Donald Sassoon, em “Mona Lisa” (Record, 2004), conta que Montaigne e Rabelais foram à Itália e escreveram deslumbrados sobre a Roma dos Césares, ao tempo em que demonstraram não ter dado a menor atenção às obras de Michelangelo e seus contemporâneos, simplesmente porque apenas trezentos anos depois – e isso assusta - é que se passaria a “ver” o que nos parece hoje o gigantesco Renascimento Italiano.

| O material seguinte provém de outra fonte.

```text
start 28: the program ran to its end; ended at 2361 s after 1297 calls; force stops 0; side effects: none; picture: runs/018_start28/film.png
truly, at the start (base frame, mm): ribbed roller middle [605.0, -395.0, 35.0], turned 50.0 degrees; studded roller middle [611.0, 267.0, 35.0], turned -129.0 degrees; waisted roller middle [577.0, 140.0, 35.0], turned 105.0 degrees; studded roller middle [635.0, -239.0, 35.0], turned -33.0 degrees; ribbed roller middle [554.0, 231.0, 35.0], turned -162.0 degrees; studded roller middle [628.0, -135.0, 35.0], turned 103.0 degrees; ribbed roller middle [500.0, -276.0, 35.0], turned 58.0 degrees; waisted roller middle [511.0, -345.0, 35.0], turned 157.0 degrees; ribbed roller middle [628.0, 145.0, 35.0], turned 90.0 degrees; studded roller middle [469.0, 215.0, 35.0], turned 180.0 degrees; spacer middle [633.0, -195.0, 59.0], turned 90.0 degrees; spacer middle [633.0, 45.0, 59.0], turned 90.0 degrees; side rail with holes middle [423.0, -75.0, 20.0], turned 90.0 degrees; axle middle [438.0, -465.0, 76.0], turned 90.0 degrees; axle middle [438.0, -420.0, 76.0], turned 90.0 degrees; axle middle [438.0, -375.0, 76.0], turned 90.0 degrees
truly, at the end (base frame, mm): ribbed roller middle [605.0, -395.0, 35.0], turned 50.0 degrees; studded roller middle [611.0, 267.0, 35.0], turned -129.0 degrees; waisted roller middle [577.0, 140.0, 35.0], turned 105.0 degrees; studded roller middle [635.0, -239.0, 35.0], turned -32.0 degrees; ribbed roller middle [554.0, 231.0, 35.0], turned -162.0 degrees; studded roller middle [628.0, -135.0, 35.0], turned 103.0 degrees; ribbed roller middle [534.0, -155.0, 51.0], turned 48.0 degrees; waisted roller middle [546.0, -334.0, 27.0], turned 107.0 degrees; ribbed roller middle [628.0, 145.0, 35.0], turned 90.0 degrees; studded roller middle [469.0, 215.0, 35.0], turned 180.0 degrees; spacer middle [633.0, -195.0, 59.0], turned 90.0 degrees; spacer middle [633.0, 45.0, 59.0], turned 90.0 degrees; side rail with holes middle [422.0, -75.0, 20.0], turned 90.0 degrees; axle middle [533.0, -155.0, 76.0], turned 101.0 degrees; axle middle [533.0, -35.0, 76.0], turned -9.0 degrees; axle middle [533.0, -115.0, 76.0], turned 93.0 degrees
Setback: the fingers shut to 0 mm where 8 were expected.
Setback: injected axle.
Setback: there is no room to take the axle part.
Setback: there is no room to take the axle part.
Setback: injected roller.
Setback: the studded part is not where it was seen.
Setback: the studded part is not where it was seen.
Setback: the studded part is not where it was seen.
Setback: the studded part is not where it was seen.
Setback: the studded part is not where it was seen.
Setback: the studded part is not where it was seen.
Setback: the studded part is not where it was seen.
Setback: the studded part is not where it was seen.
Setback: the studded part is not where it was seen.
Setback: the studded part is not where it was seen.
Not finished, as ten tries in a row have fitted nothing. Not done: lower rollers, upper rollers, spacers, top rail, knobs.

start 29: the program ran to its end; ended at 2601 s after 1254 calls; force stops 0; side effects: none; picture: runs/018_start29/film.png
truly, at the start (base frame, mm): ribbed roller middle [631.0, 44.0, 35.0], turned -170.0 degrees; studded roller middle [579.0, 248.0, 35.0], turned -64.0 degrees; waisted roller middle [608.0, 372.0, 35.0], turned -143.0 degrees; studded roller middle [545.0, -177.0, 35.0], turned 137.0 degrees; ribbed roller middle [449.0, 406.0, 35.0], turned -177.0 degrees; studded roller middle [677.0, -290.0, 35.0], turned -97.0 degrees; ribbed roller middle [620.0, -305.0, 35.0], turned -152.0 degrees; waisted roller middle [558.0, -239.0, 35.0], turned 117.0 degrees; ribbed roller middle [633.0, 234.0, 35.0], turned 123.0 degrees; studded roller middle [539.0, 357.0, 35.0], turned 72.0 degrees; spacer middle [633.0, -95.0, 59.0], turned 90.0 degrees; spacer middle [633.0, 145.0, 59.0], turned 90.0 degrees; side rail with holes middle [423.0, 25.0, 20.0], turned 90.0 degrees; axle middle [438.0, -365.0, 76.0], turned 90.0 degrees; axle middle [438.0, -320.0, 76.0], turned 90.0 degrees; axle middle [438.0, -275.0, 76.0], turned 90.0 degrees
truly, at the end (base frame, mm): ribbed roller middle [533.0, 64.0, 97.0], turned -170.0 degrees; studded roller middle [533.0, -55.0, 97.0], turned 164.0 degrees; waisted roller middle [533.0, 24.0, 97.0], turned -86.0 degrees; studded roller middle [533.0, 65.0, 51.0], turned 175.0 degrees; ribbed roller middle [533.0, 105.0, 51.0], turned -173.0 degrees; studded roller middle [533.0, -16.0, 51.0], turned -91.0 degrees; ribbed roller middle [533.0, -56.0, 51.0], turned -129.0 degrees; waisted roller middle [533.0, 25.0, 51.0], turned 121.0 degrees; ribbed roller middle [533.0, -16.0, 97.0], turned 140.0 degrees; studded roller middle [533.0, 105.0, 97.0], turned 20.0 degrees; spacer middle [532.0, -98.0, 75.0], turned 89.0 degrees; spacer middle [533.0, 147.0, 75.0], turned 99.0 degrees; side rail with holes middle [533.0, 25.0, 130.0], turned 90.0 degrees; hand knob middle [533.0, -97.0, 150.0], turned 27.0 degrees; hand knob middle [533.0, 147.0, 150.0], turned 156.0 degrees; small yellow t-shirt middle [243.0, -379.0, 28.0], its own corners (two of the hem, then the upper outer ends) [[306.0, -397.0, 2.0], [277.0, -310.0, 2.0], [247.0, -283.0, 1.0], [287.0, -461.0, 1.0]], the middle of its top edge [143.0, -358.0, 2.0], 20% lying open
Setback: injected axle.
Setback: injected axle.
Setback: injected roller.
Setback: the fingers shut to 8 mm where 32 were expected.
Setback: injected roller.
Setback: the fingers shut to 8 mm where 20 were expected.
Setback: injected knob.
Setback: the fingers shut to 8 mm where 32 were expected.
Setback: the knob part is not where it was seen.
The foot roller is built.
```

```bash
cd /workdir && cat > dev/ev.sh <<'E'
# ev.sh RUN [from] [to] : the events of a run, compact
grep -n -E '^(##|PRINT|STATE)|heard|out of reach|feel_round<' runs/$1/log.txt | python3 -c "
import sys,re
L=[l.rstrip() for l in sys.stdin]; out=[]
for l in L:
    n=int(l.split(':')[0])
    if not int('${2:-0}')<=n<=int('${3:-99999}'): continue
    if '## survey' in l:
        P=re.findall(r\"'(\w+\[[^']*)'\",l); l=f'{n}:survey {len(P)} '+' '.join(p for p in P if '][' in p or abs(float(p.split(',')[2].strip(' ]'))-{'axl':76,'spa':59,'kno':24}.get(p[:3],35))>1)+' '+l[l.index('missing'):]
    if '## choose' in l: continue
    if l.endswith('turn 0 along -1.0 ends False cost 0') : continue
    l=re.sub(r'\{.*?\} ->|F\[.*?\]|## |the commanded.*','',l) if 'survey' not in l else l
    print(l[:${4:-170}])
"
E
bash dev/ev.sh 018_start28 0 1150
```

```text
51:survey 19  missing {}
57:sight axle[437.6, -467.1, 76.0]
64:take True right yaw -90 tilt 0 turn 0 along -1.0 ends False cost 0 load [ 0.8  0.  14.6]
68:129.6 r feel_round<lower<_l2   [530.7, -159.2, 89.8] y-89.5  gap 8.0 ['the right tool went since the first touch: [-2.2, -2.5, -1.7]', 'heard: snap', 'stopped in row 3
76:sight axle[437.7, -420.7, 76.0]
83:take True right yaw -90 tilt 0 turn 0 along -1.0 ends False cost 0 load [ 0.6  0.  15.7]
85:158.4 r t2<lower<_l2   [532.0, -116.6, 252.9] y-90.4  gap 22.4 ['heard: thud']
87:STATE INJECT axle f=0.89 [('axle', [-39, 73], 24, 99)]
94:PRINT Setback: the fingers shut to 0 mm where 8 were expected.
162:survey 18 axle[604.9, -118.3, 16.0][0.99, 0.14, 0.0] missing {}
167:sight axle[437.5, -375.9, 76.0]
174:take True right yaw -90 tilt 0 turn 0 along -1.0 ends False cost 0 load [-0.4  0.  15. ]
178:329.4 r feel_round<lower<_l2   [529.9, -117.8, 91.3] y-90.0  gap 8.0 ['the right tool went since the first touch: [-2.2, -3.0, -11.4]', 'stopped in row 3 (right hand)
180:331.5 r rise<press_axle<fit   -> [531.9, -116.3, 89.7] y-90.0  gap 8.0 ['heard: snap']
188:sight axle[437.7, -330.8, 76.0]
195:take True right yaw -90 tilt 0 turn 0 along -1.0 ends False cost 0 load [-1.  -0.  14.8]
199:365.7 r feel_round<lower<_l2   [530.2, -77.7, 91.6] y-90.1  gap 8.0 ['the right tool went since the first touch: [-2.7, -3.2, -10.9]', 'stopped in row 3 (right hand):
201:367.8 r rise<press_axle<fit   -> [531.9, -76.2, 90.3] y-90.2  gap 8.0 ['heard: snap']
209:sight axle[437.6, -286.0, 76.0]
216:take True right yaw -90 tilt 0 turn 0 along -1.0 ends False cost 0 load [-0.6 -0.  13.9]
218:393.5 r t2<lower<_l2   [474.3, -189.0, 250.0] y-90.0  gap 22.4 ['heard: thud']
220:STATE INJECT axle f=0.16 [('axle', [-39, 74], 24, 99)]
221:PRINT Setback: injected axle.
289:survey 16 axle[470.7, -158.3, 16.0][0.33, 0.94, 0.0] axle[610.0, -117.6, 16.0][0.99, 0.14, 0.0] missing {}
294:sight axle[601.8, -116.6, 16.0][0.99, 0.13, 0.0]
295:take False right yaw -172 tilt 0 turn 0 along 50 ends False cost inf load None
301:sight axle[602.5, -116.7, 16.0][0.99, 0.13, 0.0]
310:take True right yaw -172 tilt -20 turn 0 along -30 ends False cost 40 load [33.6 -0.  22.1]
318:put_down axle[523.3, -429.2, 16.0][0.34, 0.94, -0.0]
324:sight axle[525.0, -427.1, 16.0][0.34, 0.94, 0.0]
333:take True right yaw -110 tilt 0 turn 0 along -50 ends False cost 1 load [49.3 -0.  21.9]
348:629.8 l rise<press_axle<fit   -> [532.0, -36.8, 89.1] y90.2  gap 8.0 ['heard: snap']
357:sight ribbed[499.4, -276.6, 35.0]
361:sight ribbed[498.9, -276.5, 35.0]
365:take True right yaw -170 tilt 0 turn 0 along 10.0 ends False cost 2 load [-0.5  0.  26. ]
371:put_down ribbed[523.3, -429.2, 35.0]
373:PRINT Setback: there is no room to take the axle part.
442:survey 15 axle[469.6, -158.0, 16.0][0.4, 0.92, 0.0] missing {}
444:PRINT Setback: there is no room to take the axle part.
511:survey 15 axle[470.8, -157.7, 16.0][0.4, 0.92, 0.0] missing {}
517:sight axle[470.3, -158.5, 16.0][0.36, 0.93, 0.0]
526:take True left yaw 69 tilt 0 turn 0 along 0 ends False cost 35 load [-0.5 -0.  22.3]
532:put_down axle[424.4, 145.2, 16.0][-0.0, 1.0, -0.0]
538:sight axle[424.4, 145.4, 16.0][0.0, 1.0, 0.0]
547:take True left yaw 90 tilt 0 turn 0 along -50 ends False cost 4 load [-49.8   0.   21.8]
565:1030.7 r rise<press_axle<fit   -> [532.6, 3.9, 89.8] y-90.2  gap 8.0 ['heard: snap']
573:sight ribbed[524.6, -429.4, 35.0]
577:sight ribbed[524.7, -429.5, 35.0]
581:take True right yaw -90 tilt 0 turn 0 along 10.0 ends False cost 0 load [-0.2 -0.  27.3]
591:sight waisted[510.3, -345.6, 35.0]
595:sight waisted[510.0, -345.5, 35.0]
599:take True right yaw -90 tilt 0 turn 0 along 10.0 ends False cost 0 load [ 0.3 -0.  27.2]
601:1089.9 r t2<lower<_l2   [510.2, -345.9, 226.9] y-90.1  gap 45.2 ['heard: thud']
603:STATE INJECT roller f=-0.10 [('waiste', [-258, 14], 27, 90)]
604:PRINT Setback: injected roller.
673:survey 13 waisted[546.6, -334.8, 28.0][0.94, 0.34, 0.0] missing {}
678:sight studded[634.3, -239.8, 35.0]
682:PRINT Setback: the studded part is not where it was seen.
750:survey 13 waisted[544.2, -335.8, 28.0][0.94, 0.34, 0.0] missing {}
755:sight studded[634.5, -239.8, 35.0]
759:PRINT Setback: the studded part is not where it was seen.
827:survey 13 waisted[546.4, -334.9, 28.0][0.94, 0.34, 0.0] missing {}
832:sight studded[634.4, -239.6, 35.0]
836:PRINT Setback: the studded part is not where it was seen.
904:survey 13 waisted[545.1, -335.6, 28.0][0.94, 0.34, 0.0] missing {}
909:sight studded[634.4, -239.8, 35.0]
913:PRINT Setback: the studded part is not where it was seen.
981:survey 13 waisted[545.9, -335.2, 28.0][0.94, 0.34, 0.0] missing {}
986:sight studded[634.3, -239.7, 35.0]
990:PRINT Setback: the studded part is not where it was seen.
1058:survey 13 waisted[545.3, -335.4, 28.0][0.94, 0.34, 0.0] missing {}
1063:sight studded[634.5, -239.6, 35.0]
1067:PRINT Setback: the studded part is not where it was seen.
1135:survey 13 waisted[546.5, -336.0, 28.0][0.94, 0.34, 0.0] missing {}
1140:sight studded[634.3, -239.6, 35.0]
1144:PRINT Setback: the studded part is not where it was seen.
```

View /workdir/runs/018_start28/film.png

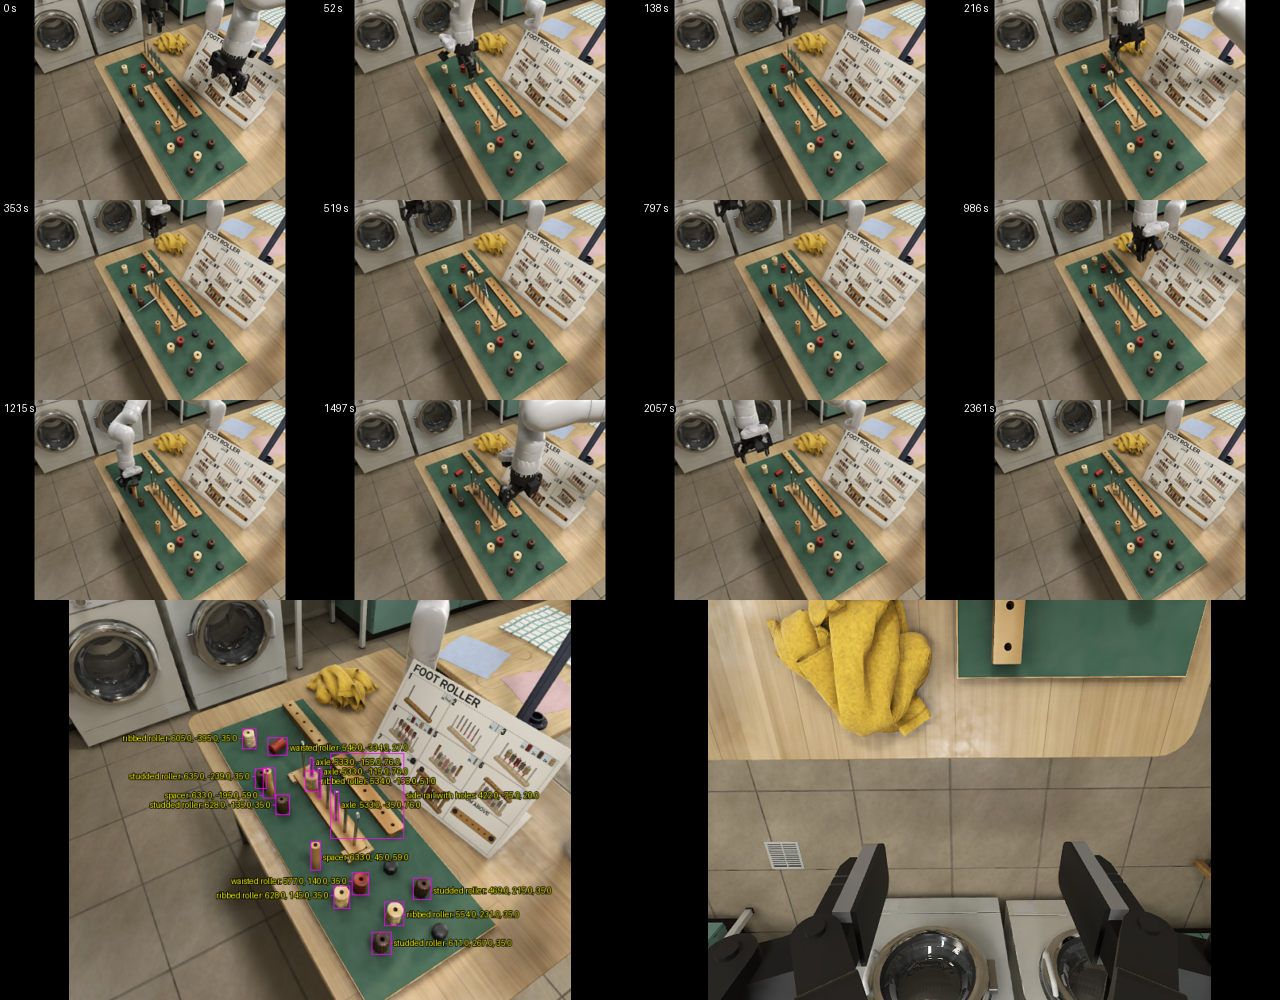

E o caso da “sorridente” (em italiano: gioconda) “senhora” (mona) Lisa é exemplar. Segundo Sasson, em 1900 ela era conhecida só por uma elite. Vivia-se, porém, um momento novo: se em 1880 um milhão de pessoas liam os 37 jornais parisienses todo dia, em 1914 seus 4 periódicos principais, sozinhos, chegavam aos 4 milhões e meio de leitores. Então se deu que o italiano Vicenzo Peruggia — trabalhando na segurança do Louvre — tirou a tela de Leonardo da moldura e se mandou com ela debaixo do casaco. O Petit Parisien deu manchete de página inteira: “La Joconde a disparu du Musée du Louvre”. Impacto, diretor demitido, guardas punidos, “caso tratado segundo as regras não escritas do jornalismo (onde ninguém sofre por danos triviais)”, noticiou-se: “jamais houve uma pintura mais próxima da perfeição”; foi surrupiado “um retrato único, de uma mulher misteriosa, pintado por um gênio”. Louvre reaberto uma semana depois, a multidão foi em peso ver o espaço vazio e os ganchos que sustentavam o quadro na parede. Maior consagração ainda dois anos depois, com Peruggia preso mais a peça fabulosa, em Florença: a Galeria degli Uffizi superlotou para ver “a obra-prima de da Vinci”, que em Roma foi visitada até pelo rei Victor Emanuel III. O Louvre, então, viveu seu momento de glória.
Com 500 mil craquelures (rachaduras), escura e suja, “Mona Lisa” se tornara ícone maior da civilização ocidental porque o povo gosta de notícias como as geradas por Van Gogh ao cortar uma orelha e se matar com um tiro, ou por Frida Kahlo ao ser arrebentada por um desastre, na juventude.
Ver o fato por trás das versões é mais difícil do que se pensa. Por que a pintura de Vermeer só se consagrou depois de comentada por um personagem do "Em Busca do Tempo Perdido", de Proust? Por que Bach só se celebrizou tanto tempo depois de morto, através de Mendelssohn e Shakespeare através de Goethe? Por que – como afirma Hobsbawm em "A Era dos Extremos" — não há mais Picassos e por que "Cem Anos de Solidão" foi o último romance a receber o consenso universal? A França não produz outros Sartres, a Inglaterra não tem outro Bertrand Russell? A Itália não dá mais Fellinis, Antonionis e Pasolinis? O México não tem, mais, muralistas como Orozco, Siqueiros e Diego Rivera, não tem um novo Cantinflas, outro Octávio Paz? E Buenos Aires: parou em Borges, Gardel e Cortázar? Eis a questão.